Friday, June 01, 2007

He is back

Yes, I am back. It'd been a good break but I feel refreshed. Ahhh....that's better.

I know people don't care about my life, but would rather be interested in the well articulated, insightful articles that I write about life. Or something like it. Anyway, for you to gain greater insight into how and what I write, I must let you in to my life. You are some of the lucky ones who will read this. Not many people gain such great insight. Consider yourself blessed, my child.

Last we left off we went to Springbok Nude Girls at Madame Zingara, which was mad. That was Sunday. Today is Friday. Mayhem has ensued in between.

Before I carry on let me direct you to a article which I feel you need to read because it where I get inspiration from, and it is why I am so cool, calm and collected these days. It is quite an amazing piece, and works brilliantly.Get it HERE

The only problem is that it works too well. Sometimes I come across as seriously cool and chilled, but because I look at these girls like they are a 4, I kind of lose the plot. I talk to them like I don't really have time for them, and they are blessed to be in my presence. They actually think so highly of me that they believe they are out of my league! Like I am in a higher league! This is obviously not true as I am probably a 4 compared to the like of Brad Pitt and Johnny Depp. I go completely mad. Firstly I talk to them as though they are a 4 and then I come across as though I believe I am a 10. Arrogance radiates from me! I don't really want this, but it happens. Might have to change tactics.

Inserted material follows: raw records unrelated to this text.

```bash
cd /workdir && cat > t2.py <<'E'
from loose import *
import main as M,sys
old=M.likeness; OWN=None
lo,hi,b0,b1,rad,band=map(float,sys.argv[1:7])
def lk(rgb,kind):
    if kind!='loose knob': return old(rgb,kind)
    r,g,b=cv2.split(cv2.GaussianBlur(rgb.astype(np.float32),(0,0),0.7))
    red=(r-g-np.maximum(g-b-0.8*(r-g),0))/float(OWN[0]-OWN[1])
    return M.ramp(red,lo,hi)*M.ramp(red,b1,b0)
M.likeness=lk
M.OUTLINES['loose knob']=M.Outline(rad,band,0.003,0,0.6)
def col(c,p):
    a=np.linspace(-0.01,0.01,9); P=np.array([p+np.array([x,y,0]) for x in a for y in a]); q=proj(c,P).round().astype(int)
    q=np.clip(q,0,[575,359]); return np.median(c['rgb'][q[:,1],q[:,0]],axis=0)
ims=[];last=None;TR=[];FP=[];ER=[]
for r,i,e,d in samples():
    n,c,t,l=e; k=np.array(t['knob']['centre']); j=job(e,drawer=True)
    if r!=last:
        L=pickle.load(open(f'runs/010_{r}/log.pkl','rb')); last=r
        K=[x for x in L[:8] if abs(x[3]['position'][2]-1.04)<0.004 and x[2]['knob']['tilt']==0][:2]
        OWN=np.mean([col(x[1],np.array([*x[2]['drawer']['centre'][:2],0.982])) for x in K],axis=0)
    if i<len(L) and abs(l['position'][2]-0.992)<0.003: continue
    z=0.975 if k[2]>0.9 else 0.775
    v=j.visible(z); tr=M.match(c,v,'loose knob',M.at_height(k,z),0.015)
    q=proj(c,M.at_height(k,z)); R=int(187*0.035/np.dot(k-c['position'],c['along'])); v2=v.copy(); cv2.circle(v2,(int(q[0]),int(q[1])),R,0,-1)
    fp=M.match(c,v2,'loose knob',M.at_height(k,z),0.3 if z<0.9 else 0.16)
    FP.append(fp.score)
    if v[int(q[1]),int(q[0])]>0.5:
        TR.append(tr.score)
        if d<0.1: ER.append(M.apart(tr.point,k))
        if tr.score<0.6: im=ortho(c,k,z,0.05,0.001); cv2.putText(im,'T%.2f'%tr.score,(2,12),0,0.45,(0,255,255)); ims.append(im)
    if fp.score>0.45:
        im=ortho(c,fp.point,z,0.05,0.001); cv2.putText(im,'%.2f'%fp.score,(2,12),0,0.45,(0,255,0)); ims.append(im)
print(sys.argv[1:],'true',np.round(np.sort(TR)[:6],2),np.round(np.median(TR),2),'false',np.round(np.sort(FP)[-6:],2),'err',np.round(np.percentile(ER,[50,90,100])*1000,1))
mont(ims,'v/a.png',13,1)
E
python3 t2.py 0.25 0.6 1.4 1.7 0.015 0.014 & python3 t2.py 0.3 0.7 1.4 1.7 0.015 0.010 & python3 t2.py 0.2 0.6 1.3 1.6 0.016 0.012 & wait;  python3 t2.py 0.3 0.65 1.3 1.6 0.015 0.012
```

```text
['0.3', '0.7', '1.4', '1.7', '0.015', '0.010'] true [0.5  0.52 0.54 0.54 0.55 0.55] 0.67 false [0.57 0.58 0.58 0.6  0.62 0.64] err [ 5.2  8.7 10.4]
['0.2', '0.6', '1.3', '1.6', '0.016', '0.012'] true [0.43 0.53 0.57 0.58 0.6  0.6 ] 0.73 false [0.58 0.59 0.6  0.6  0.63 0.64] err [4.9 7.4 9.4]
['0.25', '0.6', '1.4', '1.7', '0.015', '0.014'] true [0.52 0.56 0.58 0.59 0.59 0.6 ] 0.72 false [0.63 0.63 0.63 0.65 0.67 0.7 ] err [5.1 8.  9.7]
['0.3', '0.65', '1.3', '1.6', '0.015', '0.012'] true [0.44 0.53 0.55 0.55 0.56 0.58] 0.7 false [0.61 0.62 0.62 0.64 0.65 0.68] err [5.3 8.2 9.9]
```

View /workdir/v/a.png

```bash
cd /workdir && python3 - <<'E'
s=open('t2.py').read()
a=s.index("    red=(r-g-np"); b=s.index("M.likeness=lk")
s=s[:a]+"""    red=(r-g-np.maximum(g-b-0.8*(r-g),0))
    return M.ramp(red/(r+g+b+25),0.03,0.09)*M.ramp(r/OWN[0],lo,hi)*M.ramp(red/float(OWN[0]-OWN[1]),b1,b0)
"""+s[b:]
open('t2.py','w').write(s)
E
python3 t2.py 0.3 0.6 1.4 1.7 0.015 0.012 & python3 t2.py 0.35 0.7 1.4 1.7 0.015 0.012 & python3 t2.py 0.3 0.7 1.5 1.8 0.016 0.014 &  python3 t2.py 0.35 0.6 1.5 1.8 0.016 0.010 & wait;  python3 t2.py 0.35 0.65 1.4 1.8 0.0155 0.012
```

You may have read the piece about kids these days being so dumb a few articles down. Anyway, we bumped into a pearler last night. My friend Charles pointed her out and said "Look it's Paris Hilton" She actually did have some Paris features, big sloppy bottom lip, blonde hair, quite tall, dumb looking. But she was mildly attractive until I said something to her. She looked at me as though I was a juvenile delinquent. She has clearly never been on the internet and seen the power I command over this city. She is lucky I never got her name as it would be all over the internet today and in about 5000 peoples homes. And she would never work in this city again.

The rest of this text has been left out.